The Union are one of the larger factions in the world of Steam Highwayman. They play quite a large role in Highways and Holloways, in which you can take work aboard one of their craft or rob them in the skies. In The Reeking Metropolis they have a main landing field at Parliament Hill and there’s a good chance of meeting their supply vehicles or passenger transport carriages on the roads around London – particularly if you have a telescope.

Put this all together with my modular event designs and you can stop their carriages using several of your talents, rifle their supplies or rob their passengers, fight their officers and even, if you come prepared, blow up their immobilised engines. Why you might want to do that, I haven’t quite defined yet, but it’s probably something to do with inter-Guild rivalries.

The image heading this post is a rendering by deviantart user awiz that I found some time ago. Airships of the sort that are fun for my narrative are not particularly realistic, but this design has created something relatively original and it certainly appeals to me. The high-class promenade deck and banded funnels resemble something out of 80 Days, although all of their steampunk vehicles are pictured in silhouette.

Another appealing set of airship designs come from the Kickstarted comic series, Skies of Fire.These have a dieselpunk-steampunk look and the writers have spent a huge amount of time on their world-building, which I respect. Although I love a tight, balanced narrative, I suspect I’m really a world-builder at heart, but maybe Steam Highwayman has already told you that!

SH3 Progress

You know I love a graph. Here’s my interactive record of Steam Highwayman III: The Reeking Metropolis as a draft. I have to track which sections are reserved or complete – or partially complete – on my spreadsheet as I go along, so graphing it is a natural development. Maybe it’s procrastination too.

The graph will be live on this post, also on the new SH3 page on this site, which at the moment looks pretty bare.

I’m hoping to finish a draft by the end of the summer. And that will probably be 1500-200 passages in length.

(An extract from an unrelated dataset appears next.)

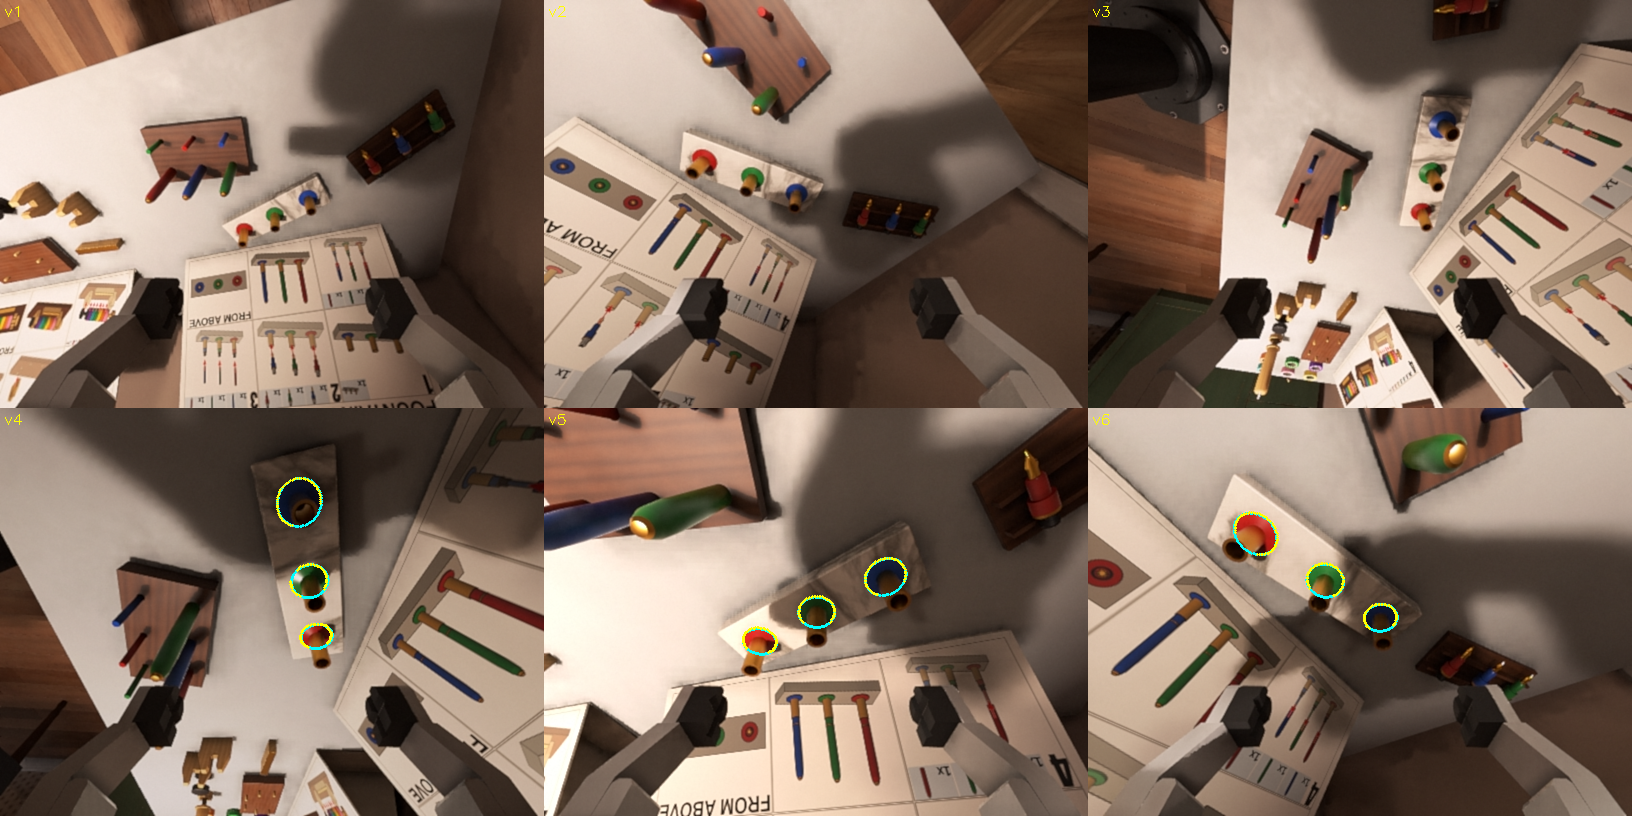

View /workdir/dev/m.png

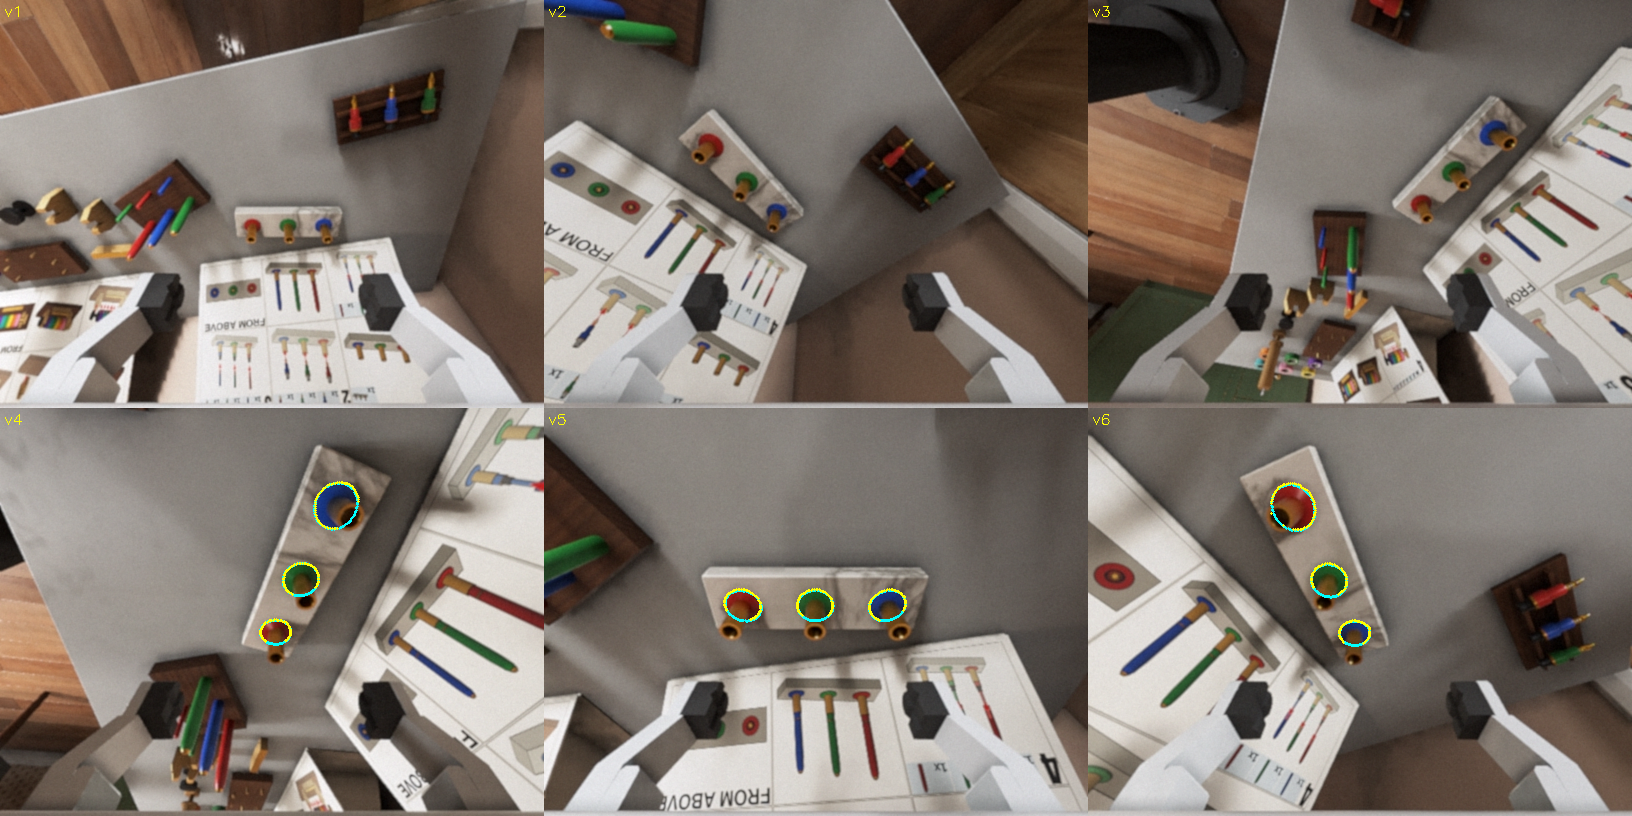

If you’re interested to see what other sorts of things I write, I posted a sci-fi short story earlier, set on the moon. I wrote it a few months ago and I’m pretty pleased with it.

Business Brewing…

There’s a brewery in Steam Highwayman III that would like to expand. That’s nice, isn’t it? So your friendly ale-drinking hero is going to get involved, of course.

But how involved, exactly? If the Director is keen to offer independent pubs contracts and pay you a generous commission for each signature, would you do his bidding? What side will that put you on, exactly?

Camden Brewery in 1913

This is the question at the heart of my recent chunk of writing. I’ve passed 130 complete passages and have reserved a further 300 reserved: these are early days in the writing process, but so far I’ve sketched and reserved the vast majority of street and hub locations, written a large proportion of the ambushing and random traffic passages, and spent quite a lot of time creating some interesting pub interactions, particularly in Hampstead and Highgate.

There are a couple of complete quests in and a few loose trailing ends, but the cast majority of the story is to come. I’m thinking about a complete range of quests and interactions – tiny, spontaneous stories on the streets, quests that involve travelling across the map, larger ones that involve several decisions and then a couple of big stories you will keep bumping into. Behind the scenes, you see, are the great unwashed crying for Reform or Revolution, just as they really did in the 1830s. Then there’s the rivalry between the Guilds and the powerplay in court and Parliament. Nowhere is closed to our silver-tongued, sharp-bladed adventurer!

What would you like to see in the adventures of the Steam Highwayman? Let me know!

Other recent projects: infusing some rhubarb gin, exploring Shoreditch on various maps.